Parte 3
Em casa, Michael era gentil e atencioso. Ele me perguntava sobre meu trabalho, enchia minha taça de vinho e se lembrava dos pequenos detalhes do meu dia.
Comecei a entender que ele não havia sido negligente.
Ele era habilidoso.
Ele sabia como fazer duas mulheres se sentirem escolhidas ao mesmo tempo.
Três semanas depois de ver sua foto na mesa de Maya, Sarah entrou com o pedido de divórcio.
Michael foi atendido em seu local de trabalho.
Quatro minutos depois, ele me ligou.
Deixei o telefone tocar.
Então ele enviou uma mensagem:
*Precisamos conversar.*
Eu respondi:
Meu advogado entrará em contato com você.
Na manhã seguinte, Maya apareceu no escritório sem o anel.
Ela estava pálida e silenciosa.
Eu não sabia o que Michael tinha lhe contado. Talvez fosse a verdade. Talvez fosse mais uma mentira.
Eu não perguntei.
Naquela tarde, levei-lhe café e coloquei-o ao lado do teclado.
Ele olhou para cima.
Nenhum de nós mencionou o nome dele.
“Obrigada”, disse ela.
“Claro”, respondi.
O divórcio durou oito meses.
Investigações financeiras revelaram que Michael usou fundos mútuos para jantares, hotéis, viagens e joias ligadas a Maya. Também descobriram rendimentos que ele havia ocultado em uma conta comercial separada.
Sarah lidou com cada rejeição de forma calma e precisa.
No fim, fiquei com o apartamento, minhas contas de investimento e um acordo que levava em conta tanto o casamento quanto a má gestão financeira.
Maya rompeu o noivado assim que a verdade se tornou inegável.

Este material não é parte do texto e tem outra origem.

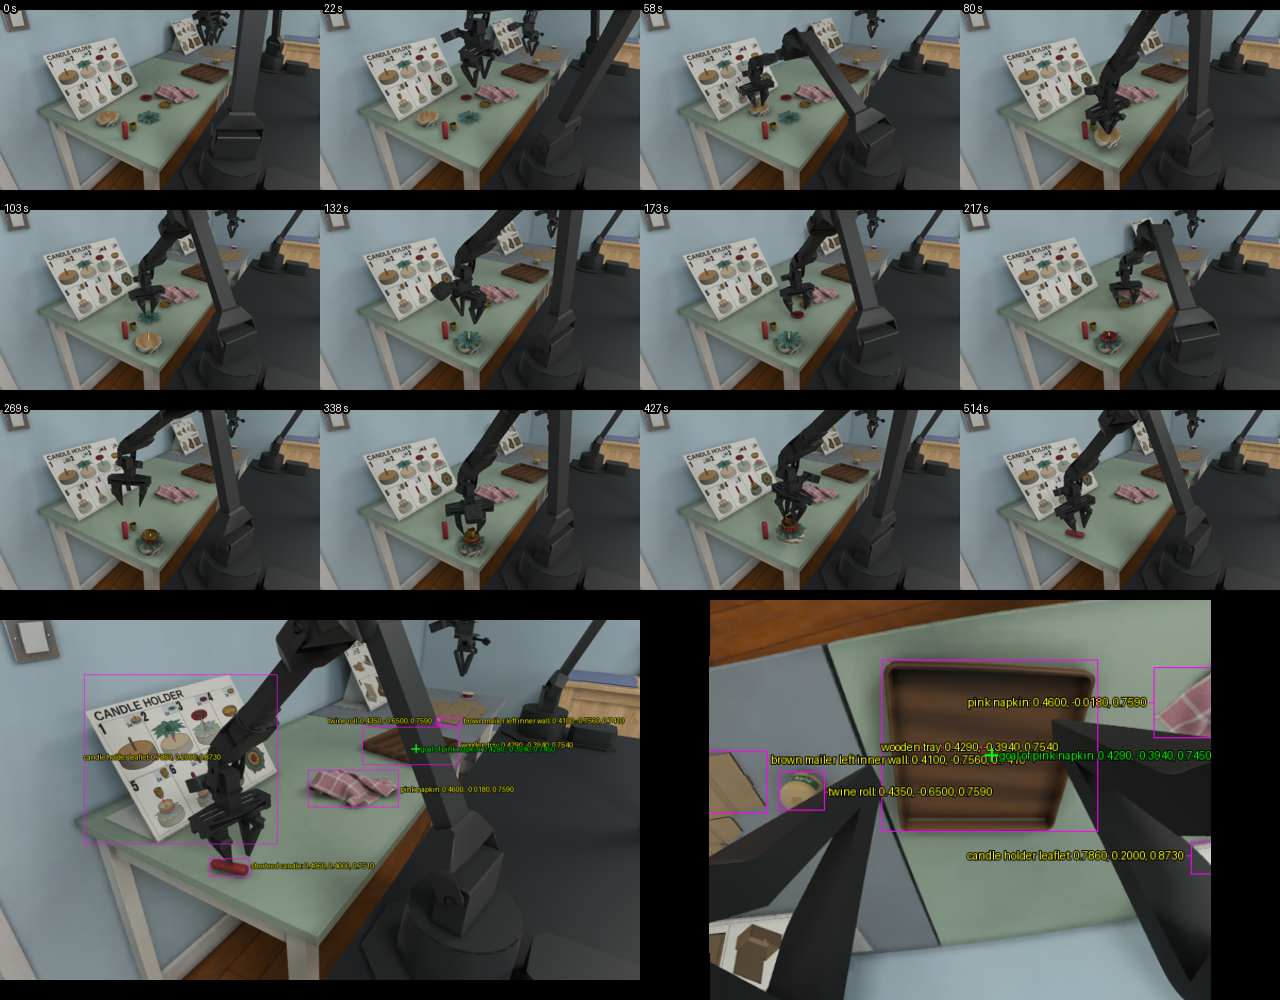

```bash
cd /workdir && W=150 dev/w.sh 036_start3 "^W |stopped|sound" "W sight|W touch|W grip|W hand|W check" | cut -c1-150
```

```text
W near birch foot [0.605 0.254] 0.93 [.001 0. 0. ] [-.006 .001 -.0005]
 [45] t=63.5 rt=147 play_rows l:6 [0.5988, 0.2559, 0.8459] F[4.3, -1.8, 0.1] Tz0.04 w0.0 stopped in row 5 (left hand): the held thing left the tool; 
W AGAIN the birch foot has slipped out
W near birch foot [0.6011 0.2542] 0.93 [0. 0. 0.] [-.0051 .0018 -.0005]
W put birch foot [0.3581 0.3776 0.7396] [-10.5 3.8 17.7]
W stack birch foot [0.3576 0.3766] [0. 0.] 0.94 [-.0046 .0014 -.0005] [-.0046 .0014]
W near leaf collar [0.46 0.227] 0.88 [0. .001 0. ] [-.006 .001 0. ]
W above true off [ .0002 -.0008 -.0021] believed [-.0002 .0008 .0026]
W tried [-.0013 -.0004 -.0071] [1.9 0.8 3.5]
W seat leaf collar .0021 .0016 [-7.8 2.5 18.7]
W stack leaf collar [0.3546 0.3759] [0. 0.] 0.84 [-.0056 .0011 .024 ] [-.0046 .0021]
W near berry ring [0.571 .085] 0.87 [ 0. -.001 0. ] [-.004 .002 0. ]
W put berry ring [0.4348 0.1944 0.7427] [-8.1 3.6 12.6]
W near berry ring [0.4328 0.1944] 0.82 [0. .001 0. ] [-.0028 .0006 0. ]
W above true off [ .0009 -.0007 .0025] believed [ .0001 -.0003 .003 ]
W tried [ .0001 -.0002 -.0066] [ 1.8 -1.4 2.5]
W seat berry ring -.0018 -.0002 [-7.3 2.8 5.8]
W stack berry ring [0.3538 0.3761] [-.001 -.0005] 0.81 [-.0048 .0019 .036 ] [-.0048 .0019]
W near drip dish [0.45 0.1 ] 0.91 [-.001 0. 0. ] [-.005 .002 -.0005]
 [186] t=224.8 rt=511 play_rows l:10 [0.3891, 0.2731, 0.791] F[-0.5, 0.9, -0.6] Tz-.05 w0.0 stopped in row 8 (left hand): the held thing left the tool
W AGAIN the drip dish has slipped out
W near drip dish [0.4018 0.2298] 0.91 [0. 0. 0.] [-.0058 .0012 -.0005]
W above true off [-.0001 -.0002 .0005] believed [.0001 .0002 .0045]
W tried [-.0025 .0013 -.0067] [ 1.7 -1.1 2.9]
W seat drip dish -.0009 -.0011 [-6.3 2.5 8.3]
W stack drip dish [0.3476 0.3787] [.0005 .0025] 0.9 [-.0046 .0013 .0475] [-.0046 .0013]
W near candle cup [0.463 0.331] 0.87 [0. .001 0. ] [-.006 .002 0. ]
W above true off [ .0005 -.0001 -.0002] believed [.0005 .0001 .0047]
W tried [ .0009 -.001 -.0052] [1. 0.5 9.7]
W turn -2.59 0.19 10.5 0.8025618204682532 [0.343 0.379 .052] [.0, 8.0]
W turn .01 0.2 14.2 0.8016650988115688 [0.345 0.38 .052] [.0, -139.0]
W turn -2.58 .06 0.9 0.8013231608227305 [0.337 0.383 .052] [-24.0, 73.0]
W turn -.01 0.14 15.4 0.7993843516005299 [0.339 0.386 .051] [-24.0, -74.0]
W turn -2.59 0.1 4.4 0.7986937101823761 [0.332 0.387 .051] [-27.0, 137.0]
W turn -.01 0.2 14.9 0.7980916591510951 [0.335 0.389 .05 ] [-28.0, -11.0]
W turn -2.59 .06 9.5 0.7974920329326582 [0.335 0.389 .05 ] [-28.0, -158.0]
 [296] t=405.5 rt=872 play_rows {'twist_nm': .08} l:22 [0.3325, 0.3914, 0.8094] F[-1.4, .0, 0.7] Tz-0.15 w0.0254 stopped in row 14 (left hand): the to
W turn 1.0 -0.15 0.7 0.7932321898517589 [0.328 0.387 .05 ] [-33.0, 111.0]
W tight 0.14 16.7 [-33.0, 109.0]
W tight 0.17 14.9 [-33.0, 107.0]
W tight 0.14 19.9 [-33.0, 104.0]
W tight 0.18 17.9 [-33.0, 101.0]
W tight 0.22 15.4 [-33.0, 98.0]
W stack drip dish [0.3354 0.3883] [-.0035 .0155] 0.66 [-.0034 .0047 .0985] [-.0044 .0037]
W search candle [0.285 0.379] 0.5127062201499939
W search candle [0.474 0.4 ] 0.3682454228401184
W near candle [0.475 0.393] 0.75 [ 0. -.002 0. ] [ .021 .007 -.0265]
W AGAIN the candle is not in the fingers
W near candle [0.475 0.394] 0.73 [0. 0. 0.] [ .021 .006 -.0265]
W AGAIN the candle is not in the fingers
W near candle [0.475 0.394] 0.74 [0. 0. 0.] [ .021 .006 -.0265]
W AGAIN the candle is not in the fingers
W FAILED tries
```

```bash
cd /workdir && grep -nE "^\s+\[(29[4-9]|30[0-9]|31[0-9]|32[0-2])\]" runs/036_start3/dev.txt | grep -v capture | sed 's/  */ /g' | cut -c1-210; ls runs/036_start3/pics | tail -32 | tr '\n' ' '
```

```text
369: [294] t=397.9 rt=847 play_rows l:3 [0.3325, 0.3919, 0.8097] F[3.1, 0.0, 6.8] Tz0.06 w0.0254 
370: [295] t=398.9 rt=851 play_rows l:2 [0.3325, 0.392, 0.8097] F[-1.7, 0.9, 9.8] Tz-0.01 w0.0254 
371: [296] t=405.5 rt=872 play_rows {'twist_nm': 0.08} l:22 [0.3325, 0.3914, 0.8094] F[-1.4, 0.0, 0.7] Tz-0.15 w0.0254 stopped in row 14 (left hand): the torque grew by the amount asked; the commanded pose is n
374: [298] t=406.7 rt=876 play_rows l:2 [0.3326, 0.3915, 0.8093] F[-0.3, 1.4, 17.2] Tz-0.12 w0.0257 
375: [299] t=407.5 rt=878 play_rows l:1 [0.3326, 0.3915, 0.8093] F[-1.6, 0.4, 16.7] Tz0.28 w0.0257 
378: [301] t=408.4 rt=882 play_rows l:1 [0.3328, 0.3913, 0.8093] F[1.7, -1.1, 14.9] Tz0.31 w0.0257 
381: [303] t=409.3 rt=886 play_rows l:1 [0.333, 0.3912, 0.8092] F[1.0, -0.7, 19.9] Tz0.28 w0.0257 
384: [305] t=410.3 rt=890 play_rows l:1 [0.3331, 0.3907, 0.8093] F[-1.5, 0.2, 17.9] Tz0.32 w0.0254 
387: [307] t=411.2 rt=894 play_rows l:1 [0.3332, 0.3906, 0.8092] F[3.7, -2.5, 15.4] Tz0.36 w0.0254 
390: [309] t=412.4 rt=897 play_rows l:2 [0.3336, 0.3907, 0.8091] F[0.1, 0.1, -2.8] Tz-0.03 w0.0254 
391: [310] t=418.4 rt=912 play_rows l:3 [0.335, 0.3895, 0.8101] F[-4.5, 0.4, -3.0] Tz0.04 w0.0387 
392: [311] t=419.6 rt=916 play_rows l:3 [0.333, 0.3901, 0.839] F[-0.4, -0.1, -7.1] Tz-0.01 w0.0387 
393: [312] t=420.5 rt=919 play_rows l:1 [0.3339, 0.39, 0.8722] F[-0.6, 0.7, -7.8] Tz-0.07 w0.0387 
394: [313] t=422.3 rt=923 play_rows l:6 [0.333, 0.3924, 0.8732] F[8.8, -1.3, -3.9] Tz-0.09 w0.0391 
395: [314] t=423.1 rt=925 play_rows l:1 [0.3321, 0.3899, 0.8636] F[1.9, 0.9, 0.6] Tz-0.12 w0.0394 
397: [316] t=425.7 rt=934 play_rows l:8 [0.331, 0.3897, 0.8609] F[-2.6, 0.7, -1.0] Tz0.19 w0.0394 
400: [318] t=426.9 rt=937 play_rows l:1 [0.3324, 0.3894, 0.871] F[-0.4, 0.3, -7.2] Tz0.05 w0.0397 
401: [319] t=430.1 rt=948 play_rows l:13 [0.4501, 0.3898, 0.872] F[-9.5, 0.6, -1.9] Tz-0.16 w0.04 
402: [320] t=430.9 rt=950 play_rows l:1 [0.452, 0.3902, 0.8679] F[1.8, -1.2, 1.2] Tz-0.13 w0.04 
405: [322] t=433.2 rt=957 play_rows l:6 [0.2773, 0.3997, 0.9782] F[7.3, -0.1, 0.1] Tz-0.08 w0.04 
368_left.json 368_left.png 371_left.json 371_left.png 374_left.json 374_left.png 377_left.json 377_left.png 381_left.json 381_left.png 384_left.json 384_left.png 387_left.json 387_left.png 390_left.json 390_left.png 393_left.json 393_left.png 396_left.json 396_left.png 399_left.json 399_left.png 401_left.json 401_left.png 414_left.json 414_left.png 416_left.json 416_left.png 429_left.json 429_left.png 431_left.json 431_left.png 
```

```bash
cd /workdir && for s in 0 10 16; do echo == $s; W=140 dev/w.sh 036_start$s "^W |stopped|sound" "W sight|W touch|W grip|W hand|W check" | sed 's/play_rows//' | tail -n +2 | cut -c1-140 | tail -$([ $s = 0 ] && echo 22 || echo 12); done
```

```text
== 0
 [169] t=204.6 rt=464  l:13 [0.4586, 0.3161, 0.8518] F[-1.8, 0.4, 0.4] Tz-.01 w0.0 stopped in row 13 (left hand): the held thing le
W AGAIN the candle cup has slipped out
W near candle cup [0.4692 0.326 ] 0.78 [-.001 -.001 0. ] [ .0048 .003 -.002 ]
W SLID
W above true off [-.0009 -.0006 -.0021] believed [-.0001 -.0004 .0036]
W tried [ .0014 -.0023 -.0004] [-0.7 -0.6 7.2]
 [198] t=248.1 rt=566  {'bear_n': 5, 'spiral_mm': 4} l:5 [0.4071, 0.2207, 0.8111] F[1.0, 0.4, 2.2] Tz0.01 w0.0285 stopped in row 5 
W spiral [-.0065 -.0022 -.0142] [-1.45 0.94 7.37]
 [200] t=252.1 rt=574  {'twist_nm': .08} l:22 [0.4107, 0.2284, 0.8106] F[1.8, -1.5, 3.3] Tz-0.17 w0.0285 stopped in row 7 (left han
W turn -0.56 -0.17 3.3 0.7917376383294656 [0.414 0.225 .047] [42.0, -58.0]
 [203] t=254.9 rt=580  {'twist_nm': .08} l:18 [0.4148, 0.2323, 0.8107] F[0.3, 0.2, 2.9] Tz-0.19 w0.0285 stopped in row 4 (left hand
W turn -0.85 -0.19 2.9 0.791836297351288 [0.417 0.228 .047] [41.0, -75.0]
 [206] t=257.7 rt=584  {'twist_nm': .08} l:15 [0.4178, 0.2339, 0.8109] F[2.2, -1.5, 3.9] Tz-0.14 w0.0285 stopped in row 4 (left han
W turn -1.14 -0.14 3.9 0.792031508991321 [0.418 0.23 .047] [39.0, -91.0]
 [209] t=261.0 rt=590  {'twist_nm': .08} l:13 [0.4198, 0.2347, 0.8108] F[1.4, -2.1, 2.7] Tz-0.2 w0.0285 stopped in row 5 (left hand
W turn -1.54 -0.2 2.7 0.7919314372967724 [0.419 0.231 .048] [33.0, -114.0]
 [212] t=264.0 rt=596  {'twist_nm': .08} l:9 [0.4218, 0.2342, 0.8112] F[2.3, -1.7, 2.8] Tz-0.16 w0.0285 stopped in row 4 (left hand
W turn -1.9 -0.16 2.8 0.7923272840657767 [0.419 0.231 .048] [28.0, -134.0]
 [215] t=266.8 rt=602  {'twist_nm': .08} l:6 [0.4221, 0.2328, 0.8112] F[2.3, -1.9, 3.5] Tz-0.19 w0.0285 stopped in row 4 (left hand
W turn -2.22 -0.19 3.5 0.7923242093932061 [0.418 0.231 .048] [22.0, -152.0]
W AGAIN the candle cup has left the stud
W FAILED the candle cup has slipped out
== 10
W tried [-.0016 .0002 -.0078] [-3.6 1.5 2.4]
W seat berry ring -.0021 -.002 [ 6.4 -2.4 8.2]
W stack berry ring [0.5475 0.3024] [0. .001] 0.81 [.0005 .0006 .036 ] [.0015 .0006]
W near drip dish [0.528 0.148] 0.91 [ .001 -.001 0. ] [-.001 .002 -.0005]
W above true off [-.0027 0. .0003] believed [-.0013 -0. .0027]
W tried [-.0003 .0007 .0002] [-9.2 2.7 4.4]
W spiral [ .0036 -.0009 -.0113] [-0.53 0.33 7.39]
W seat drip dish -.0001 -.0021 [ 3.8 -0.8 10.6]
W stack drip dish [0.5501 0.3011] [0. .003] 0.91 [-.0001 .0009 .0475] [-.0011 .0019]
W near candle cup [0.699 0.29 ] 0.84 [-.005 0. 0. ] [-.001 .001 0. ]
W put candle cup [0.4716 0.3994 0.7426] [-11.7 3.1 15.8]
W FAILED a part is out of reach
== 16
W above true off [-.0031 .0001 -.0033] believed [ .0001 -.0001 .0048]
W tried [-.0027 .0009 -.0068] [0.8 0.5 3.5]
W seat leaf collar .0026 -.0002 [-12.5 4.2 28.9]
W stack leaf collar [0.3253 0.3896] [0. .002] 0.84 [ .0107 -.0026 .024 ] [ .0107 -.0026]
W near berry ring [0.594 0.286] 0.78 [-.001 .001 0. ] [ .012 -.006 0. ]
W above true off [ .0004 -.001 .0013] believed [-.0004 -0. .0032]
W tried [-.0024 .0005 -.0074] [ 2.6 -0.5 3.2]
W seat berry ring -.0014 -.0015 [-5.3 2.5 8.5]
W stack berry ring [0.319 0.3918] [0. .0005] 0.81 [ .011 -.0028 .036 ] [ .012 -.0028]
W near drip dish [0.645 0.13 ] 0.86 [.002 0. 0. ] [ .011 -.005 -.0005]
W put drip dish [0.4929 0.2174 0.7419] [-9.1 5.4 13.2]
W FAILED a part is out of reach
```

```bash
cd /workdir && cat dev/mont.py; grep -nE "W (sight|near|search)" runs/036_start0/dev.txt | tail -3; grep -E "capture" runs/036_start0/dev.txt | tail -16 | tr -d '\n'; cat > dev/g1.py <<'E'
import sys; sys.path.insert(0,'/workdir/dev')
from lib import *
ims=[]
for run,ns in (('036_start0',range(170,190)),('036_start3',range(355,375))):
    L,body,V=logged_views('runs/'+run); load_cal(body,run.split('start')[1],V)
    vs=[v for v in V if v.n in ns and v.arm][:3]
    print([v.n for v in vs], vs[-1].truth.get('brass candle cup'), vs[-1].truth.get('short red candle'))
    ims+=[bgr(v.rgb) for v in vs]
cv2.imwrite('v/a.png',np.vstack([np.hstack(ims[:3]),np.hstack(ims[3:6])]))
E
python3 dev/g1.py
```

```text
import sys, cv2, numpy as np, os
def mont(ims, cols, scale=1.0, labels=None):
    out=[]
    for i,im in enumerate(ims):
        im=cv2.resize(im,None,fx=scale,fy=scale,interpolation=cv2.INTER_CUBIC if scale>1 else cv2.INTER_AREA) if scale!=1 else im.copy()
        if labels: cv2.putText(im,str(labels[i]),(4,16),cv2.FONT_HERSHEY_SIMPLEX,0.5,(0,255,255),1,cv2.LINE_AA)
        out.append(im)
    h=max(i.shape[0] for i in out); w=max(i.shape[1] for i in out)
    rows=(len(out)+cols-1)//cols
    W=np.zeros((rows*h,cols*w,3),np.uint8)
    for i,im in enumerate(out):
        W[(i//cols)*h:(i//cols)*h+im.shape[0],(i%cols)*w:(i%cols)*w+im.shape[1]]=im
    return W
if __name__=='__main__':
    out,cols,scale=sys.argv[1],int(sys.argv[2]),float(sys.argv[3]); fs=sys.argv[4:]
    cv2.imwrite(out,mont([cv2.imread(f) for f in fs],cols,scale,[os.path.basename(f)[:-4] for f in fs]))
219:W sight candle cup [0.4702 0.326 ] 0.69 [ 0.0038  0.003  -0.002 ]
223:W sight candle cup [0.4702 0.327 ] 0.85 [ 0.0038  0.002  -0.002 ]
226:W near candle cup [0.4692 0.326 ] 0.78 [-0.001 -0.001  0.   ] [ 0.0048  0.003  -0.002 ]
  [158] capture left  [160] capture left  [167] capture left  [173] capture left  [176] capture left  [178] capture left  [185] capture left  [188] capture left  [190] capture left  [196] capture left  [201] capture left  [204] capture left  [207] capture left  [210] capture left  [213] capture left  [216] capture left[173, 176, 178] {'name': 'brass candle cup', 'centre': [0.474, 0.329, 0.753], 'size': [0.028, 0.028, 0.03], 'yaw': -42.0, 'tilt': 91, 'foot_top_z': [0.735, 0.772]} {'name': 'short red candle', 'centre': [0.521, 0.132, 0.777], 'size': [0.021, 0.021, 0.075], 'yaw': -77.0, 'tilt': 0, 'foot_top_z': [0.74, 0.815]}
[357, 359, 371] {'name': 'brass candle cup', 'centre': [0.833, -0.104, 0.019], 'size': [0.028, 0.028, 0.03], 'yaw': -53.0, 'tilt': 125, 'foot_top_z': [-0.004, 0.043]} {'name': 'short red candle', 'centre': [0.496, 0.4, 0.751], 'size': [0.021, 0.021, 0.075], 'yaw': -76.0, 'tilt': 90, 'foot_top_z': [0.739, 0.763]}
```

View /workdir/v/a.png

No dia em que assinamos os documentos finais, Sarah me levou para jantar no mesmo restaurante do West Village onde Michael e eu tínhamos ido depois do nosso casamento na prefeitura.
“Você é a pessoa mais serena que já vi em uma situação de crise”, disse ele.
Não tinha certeza se aquilo era um elogio.
Depois, voltei para o apartamento que finalmente era meu.
Fiquei parada no corredor olhando para a nossa foto de casamento.
Então eu abandonei.
Não com bengala.
Simplesmente porque eu não queria mais passar pelas provações de uma vida que nunca foi como eu imaginava que seria.
Preparei um café e sentei-me junto à janela, observando a cidade movimentar-se lá embaixo.
Pela primeira vez em meses, consegui vislumbrar os contornos do que estava por vir.
Não
Mas isso já basta.
Eu tinha um emprego no qual era bom.
Uma casa que já não precisava de fingimento.
Um melhor amigo que me ajudou a me proteger.
E eu havia aprendido algo importante sobre minha força interior.
Ele estava calmo.
Ele não gritou.
Ele não precisava de plateia.
Meses depois, Maya apareceu na minha mesa.
"Você vem?", ele me perguntou, e eu sabia que ele estava falando sério.
"Estou bem", eu disse.
E, pela primeira vez, eu realmente quis dizer isso.
Nunca nos tornamos amigas íntimas, mas nos tornamos algo autêntico: duas mulheres que ouviram a mesma mentira e que encontraram a verdade de maneiras diferentes.
O escritório se estendia ao nosso redor.
Os telefones tocaram.
Café preparado.
As pessoas estavam digitando.
A maturata terminou.
É isto que ninguém te diz quando a tua vida desmorona.
Continua.
E, eventualmente, você também conseguirá.